Currents produced by the opening of voltage-gated channels in the course of an action potential are typically significantly larger than the initial stimulating current. Thus, the amplitude, duration, and shape of the action potential are determined largely by the properties of the excitable membrane and not the amplitude or duration of the stimulus. This all-or-nothing property of the action potential sets it apart from graded potentials such as receptor potentials, electrotonic potentials, and synaptic potentials, which scale with the magnitude of the stimulus. A variety of action potential types exist in many cell types and cell compartments as determined by the types of voltage-gated channels, leak channels, channel distributions, ionic concentrations, membrane capacitance, temperature, and other factors.

The principal ions involved in an action potential are sodium and potassium cations; sodium ions enter the cell, and potassium ions leave, restoring equilibrium. Relatively few ions need to cross the membrane for the membrane voltage to change drastically. The ions exchanged during an action potential, therefore, make a negligible change in the interior and exterior ionic concentrations. The few ions that do cross are pumped out again by the continuous action of the sodium–potassium pump, which, with other ion transporters, maintains the normal ratio of ion concentrations across the membrane. Calcium cations and chloride anions are involved in a few types of action potentials, such as the cardiac action potential and the action potential in the single-cell alga Acetabularia, respectively.
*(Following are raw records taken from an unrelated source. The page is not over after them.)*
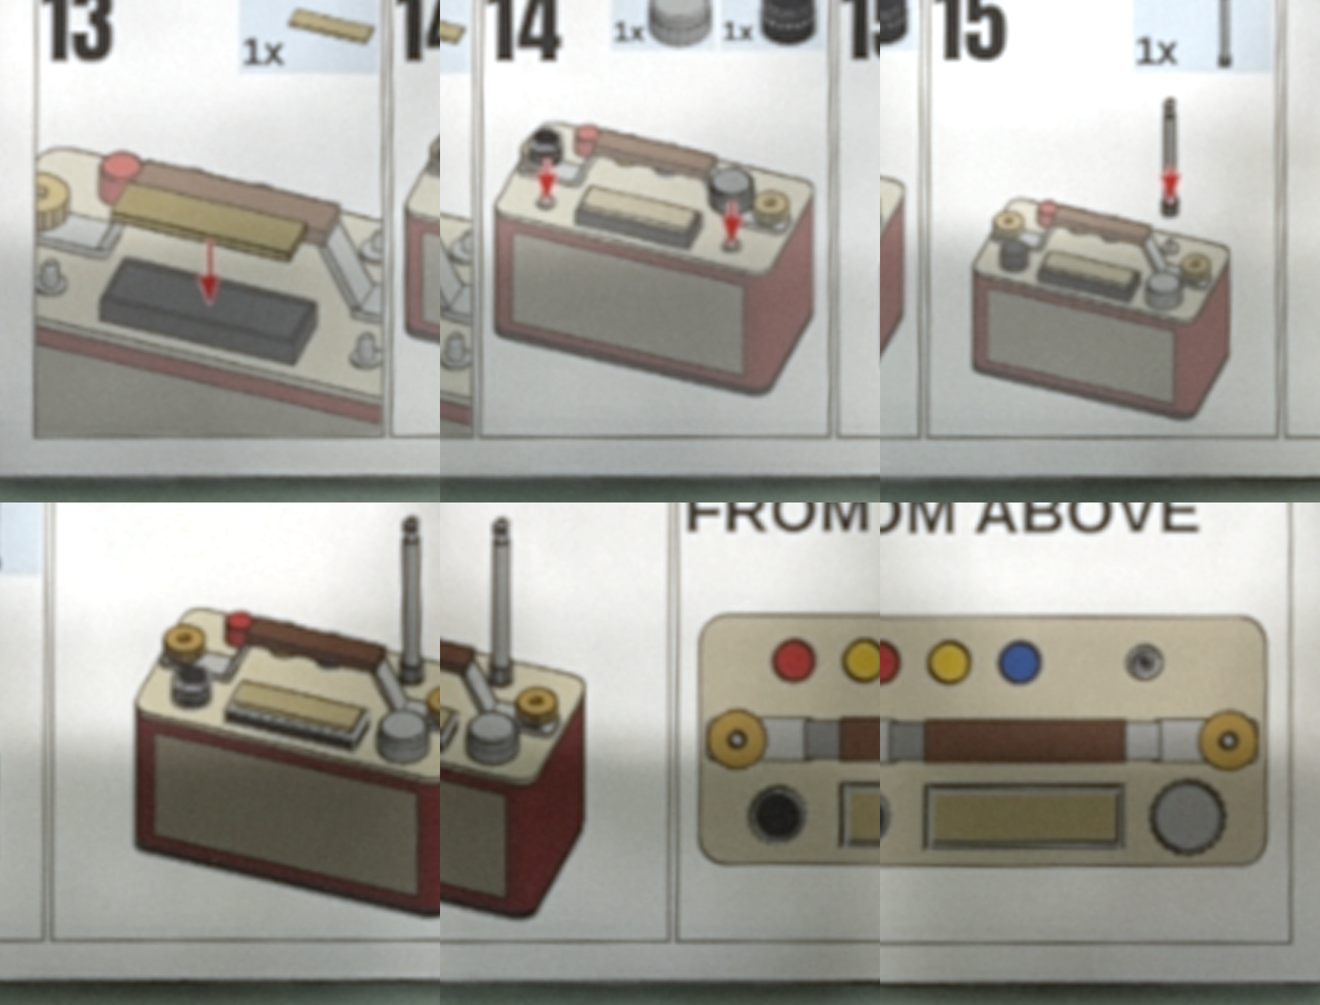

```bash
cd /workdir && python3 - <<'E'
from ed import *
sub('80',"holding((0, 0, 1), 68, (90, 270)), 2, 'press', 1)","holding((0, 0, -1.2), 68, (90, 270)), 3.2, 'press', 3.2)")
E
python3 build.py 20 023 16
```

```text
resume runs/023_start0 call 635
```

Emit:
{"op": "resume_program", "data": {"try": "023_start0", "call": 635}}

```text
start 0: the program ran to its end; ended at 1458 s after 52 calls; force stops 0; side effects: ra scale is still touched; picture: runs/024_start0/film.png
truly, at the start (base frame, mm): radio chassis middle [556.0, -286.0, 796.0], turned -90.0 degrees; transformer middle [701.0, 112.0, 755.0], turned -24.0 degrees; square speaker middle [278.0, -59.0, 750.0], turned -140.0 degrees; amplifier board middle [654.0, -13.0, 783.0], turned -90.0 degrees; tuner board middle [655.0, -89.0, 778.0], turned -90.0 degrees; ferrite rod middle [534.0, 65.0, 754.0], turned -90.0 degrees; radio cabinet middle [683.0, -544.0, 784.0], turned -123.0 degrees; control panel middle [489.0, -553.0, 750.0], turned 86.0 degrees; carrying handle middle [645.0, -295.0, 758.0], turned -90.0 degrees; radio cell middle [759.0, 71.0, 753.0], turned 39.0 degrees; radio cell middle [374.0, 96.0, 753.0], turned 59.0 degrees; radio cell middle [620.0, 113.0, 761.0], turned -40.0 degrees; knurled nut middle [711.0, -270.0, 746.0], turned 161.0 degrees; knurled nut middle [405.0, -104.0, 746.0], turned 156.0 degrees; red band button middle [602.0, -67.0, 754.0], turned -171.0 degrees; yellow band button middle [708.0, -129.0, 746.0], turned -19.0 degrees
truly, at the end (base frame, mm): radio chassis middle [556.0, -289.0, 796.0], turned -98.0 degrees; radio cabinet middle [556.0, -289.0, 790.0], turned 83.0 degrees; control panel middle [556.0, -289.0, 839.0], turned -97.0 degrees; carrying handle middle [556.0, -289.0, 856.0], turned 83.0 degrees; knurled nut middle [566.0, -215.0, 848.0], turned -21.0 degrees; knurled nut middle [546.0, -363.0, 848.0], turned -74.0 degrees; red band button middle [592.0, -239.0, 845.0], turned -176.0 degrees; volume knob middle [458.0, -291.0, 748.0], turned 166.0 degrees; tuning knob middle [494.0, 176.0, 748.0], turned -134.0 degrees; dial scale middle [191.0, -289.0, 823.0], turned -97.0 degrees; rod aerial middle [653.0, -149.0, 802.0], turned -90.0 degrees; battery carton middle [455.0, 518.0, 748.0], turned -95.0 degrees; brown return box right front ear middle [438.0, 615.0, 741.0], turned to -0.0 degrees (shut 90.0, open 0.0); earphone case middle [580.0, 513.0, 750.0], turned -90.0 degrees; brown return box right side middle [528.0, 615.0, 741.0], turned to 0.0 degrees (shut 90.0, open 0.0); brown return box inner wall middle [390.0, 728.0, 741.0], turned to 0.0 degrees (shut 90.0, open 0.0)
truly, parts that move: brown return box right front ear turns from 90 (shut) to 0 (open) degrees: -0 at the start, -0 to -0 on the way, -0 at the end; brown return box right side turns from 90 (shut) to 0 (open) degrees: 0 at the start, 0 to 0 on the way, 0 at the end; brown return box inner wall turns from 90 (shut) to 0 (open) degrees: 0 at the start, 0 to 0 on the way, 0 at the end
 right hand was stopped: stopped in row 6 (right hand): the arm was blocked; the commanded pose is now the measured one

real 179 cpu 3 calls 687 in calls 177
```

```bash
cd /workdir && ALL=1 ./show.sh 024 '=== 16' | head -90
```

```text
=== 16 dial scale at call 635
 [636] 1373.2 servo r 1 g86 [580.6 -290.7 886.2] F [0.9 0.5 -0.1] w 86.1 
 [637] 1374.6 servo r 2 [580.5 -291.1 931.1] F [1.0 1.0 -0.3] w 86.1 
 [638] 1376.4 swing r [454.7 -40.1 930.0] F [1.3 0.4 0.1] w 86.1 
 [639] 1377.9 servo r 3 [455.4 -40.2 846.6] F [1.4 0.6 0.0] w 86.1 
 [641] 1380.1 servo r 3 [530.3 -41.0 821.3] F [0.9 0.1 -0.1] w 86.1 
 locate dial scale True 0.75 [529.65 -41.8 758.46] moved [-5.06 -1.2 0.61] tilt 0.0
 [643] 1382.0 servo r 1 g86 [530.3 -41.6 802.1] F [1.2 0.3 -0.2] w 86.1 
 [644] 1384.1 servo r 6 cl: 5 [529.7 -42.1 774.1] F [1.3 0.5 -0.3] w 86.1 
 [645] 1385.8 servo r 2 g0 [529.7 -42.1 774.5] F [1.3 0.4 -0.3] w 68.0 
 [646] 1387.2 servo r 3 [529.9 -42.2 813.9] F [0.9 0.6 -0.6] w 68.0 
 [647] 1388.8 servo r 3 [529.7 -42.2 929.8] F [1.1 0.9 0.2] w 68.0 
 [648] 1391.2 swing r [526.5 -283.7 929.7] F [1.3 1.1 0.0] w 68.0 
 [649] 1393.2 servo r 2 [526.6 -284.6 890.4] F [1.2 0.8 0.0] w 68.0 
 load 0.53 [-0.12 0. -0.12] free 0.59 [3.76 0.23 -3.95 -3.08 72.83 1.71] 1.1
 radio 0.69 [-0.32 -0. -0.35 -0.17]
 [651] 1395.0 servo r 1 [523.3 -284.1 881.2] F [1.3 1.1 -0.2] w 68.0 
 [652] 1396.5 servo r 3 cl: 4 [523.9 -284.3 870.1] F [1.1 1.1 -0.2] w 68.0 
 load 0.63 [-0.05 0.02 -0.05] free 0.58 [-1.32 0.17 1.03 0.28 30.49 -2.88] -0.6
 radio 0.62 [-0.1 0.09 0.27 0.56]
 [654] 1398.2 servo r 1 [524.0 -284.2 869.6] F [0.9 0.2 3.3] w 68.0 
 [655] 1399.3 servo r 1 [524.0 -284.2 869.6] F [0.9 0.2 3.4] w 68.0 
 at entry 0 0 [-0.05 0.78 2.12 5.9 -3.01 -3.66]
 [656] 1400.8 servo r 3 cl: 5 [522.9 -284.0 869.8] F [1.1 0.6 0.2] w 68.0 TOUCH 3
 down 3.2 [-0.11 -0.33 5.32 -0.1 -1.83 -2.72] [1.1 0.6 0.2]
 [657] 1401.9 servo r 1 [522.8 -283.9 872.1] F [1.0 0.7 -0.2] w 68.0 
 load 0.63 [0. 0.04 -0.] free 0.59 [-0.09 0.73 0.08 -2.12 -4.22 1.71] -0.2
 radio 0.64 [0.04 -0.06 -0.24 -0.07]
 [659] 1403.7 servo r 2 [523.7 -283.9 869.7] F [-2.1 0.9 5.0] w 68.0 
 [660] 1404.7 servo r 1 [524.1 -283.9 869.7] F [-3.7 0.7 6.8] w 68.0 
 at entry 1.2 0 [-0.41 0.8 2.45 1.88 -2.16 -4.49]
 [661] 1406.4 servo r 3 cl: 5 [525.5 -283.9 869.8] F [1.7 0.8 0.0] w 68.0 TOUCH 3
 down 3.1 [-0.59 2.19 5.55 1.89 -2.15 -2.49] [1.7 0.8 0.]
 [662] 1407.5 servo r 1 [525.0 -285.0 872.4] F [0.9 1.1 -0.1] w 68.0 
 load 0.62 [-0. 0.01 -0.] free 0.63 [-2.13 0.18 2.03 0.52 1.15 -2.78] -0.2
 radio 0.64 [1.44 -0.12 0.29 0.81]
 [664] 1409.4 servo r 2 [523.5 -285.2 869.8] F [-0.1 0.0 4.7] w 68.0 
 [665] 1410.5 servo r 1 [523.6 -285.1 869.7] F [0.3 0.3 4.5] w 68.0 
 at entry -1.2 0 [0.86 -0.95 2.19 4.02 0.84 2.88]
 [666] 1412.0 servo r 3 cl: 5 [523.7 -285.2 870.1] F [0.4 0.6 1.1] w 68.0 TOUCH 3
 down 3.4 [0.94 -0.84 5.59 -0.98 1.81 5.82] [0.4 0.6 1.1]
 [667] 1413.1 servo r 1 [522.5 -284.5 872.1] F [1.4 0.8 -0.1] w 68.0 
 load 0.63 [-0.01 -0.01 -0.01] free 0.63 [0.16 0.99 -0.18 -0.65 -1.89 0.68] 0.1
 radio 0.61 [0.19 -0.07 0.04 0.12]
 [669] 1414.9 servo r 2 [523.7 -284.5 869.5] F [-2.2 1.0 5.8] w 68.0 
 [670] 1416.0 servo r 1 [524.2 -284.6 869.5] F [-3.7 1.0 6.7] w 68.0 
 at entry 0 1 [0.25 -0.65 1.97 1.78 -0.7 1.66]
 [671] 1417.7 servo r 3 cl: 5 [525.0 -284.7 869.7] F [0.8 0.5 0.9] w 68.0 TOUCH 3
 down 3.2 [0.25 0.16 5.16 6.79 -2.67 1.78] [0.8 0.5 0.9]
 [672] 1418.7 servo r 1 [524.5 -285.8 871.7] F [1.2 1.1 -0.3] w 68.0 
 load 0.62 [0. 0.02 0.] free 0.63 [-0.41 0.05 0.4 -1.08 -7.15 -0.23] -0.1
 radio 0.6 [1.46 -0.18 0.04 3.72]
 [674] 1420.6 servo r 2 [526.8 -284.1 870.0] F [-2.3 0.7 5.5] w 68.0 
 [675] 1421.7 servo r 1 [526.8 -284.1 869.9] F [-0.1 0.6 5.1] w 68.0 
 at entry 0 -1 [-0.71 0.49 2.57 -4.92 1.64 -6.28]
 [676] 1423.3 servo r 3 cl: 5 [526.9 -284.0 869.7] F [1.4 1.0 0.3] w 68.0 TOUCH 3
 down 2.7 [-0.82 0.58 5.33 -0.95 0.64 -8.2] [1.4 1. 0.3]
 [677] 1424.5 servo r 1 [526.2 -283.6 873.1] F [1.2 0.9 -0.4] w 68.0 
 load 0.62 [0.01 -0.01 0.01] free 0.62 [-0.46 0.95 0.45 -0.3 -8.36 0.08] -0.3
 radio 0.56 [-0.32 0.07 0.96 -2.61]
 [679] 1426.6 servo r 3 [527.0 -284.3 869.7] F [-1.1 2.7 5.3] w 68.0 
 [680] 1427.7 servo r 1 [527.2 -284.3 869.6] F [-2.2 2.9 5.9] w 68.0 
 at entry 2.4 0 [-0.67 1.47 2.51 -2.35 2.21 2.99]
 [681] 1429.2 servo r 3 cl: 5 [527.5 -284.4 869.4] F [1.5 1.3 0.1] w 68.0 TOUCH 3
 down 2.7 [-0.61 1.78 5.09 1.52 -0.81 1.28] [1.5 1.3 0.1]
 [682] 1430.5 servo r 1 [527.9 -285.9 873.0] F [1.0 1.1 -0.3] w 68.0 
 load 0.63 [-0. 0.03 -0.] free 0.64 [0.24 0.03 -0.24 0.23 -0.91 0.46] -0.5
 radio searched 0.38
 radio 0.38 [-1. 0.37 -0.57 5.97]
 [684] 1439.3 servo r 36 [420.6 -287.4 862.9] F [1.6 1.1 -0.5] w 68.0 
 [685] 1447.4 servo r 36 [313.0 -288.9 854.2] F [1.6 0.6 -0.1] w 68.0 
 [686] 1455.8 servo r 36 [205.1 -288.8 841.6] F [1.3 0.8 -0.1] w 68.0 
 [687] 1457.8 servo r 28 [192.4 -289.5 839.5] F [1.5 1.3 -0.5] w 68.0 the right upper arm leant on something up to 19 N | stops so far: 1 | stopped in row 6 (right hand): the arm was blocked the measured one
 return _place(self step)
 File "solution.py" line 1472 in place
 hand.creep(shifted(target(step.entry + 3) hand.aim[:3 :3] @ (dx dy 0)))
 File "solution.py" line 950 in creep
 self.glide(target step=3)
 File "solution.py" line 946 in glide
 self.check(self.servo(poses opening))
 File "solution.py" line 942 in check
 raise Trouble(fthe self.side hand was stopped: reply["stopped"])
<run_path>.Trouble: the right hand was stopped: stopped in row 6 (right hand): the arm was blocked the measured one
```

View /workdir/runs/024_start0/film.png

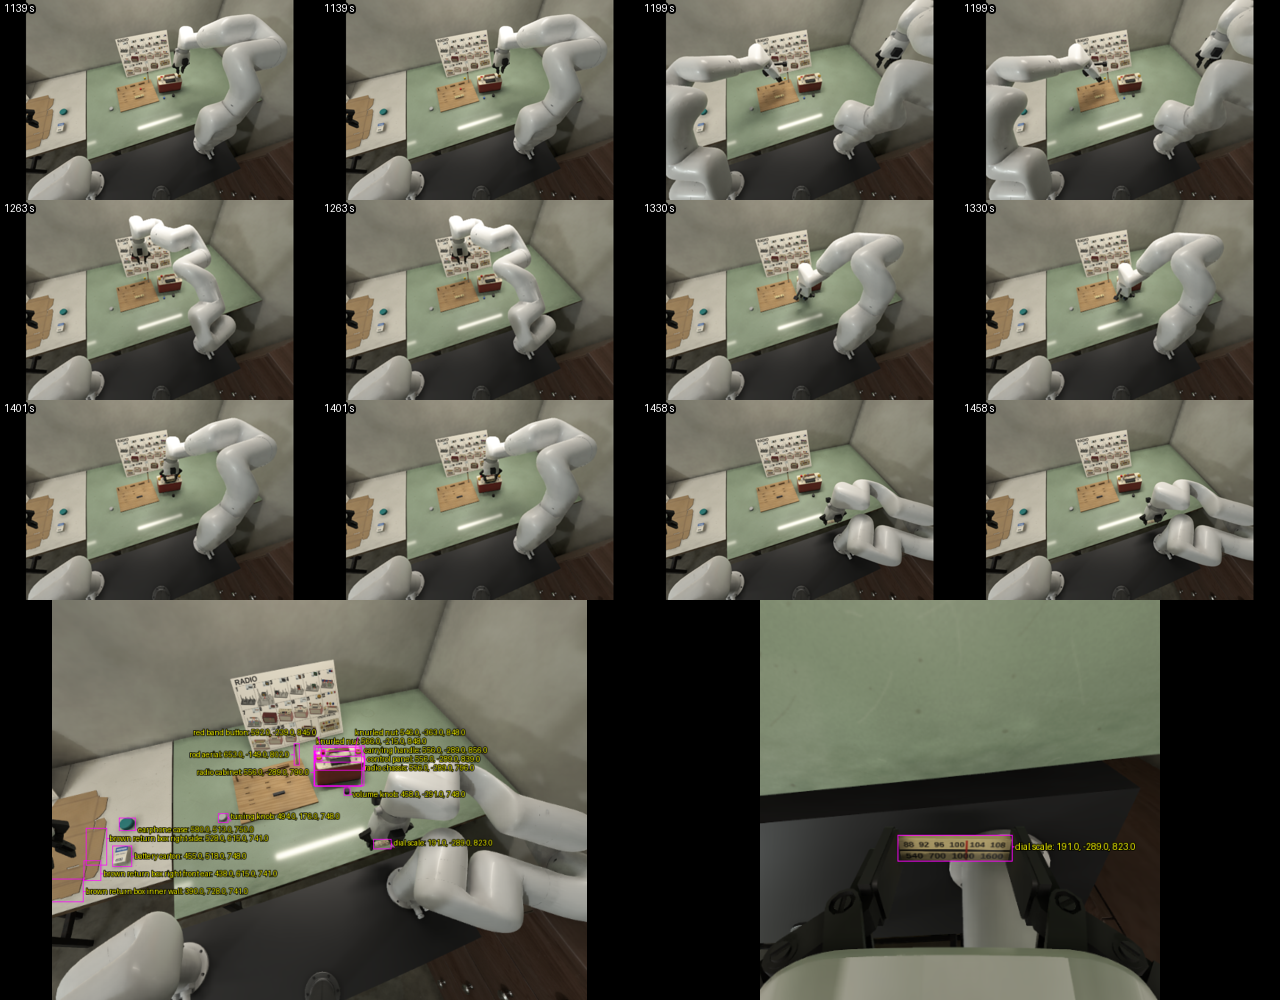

Although action potentials are generated locally on patches of excitable membrane, the resulting currents can trigger action potentials on neighboring stretches of membrane, precipitating a domino-like propagation. In contrast to passive spread of electric potentials (electrotonic potential), action potentials are generated anew along excitable stretches of membrane and propagate without decay. Myelinated sections of axons are not excitable and do not produce action potentials and the signal is propagated passively as electrotonic potential. Regularly spaced unmyelinated patches, called the nodes of Ranvier, generate action potentials to boost the signal. Known as saltatory conduction, this type of signal propagation provides a favorable tradeoff of signal velocity and axon diameter. Depolarization of axon terminals, in general, triggers the release of neurotransmitter into the synaptic cleft. In addition, backpropagating action potentials have been recorded in the dendrites of pyramidal neurons, which are ubiquitous in the neocortex. These are thought to have a role in spike-timing-dependent plasticity.